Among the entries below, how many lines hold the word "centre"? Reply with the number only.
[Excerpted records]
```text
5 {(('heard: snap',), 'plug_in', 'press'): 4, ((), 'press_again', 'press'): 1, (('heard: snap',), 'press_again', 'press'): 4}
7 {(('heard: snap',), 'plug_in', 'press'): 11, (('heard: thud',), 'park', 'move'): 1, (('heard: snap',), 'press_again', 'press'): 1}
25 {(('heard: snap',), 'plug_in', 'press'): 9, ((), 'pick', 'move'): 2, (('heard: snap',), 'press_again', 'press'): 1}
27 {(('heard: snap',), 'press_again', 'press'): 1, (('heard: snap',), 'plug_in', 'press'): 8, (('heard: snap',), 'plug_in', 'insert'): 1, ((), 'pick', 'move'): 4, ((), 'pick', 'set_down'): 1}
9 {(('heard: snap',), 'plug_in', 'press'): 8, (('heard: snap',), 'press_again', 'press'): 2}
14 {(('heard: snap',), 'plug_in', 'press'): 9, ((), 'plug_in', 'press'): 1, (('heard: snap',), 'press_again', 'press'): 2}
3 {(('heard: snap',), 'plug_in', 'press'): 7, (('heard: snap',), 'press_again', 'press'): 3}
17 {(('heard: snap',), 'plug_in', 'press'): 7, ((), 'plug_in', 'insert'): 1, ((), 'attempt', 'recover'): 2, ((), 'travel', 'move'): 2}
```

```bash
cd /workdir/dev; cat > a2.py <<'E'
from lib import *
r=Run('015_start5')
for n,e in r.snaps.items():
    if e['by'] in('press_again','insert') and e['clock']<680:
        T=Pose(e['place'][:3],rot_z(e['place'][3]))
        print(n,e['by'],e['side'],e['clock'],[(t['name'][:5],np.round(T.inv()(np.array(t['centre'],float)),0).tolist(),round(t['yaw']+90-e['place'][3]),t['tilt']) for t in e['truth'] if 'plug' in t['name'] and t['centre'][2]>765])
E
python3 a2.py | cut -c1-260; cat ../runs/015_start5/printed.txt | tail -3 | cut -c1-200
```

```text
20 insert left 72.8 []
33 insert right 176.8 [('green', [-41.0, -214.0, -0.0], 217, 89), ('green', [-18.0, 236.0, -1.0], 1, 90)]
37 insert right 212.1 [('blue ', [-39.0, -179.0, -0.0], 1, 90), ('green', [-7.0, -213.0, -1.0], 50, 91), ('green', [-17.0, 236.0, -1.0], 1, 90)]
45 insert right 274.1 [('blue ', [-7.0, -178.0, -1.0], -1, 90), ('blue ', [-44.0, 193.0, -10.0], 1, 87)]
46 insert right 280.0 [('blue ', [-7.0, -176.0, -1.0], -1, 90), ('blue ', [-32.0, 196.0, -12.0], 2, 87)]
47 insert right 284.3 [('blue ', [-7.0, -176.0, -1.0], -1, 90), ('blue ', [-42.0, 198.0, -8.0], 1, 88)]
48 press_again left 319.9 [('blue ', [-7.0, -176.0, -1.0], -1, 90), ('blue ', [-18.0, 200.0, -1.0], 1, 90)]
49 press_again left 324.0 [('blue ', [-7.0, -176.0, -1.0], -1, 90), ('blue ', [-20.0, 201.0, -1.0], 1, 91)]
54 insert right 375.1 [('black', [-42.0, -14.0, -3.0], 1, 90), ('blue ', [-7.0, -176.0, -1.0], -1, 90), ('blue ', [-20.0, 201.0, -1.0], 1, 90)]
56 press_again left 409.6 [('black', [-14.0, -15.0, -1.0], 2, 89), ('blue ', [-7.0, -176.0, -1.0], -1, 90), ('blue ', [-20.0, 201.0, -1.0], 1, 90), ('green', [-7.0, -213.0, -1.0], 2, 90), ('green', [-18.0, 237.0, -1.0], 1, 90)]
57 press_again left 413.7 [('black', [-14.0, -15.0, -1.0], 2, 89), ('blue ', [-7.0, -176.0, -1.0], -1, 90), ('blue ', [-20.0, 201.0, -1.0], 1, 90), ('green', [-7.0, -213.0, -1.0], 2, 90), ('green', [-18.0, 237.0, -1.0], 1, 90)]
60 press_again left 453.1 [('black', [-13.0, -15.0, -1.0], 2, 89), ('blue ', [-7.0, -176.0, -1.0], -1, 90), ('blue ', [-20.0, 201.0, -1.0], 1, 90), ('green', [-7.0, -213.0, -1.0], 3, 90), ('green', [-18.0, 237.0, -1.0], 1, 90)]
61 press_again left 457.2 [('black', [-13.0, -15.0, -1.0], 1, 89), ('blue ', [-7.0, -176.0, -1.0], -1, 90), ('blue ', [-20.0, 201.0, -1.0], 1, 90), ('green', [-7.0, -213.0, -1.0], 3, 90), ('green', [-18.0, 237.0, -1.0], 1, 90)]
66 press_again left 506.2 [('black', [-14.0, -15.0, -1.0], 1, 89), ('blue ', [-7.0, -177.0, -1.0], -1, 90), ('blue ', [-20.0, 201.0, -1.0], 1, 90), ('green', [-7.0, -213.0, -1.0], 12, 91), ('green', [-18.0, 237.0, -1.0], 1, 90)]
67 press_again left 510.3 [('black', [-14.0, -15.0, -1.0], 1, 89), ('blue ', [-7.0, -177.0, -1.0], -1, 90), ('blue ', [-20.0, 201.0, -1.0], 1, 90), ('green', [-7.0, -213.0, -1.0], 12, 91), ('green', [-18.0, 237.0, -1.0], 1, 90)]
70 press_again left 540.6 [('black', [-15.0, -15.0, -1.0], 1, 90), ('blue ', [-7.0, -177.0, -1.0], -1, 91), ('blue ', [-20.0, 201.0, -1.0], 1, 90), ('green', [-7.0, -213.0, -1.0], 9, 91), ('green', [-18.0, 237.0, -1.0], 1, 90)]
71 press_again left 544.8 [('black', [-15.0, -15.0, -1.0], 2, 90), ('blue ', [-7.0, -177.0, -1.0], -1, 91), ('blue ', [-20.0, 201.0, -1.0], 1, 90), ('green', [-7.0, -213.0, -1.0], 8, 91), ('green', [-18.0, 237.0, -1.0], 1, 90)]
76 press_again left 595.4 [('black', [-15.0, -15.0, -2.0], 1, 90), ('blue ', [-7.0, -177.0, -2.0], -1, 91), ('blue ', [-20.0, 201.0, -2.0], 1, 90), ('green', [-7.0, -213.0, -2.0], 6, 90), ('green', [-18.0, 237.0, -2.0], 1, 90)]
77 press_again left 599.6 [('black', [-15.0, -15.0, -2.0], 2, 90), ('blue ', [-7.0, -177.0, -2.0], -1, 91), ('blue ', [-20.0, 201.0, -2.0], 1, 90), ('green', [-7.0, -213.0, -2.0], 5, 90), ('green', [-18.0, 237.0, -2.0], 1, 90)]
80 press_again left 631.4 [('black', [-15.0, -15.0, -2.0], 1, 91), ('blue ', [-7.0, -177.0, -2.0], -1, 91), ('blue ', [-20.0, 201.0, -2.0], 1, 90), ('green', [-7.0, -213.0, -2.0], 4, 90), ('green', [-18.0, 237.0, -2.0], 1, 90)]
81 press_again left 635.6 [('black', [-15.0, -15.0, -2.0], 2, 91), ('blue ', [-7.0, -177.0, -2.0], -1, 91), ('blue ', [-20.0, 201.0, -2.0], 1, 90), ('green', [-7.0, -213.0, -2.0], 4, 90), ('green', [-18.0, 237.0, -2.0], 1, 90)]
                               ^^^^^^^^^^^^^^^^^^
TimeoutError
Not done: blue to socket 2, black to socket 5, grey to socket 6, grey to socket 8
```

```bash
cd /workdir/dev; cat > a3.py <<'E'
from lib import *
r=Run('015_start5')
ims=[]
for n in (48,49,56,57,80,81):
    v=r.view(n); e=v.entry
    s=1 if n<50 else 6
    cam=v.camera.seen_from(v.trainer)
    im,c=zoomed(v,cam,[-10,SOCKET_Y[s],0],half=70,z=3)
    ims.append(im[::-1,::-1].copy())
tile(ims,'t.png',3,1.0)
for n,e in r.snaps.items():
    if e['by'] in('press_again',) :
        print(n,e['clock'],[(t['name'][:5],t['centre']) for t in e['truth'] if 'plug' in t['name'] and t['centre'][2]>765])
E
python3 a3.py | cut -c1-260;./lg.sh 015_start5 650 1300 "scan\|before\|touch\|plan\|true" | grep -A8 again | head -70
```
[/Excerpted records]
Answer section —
2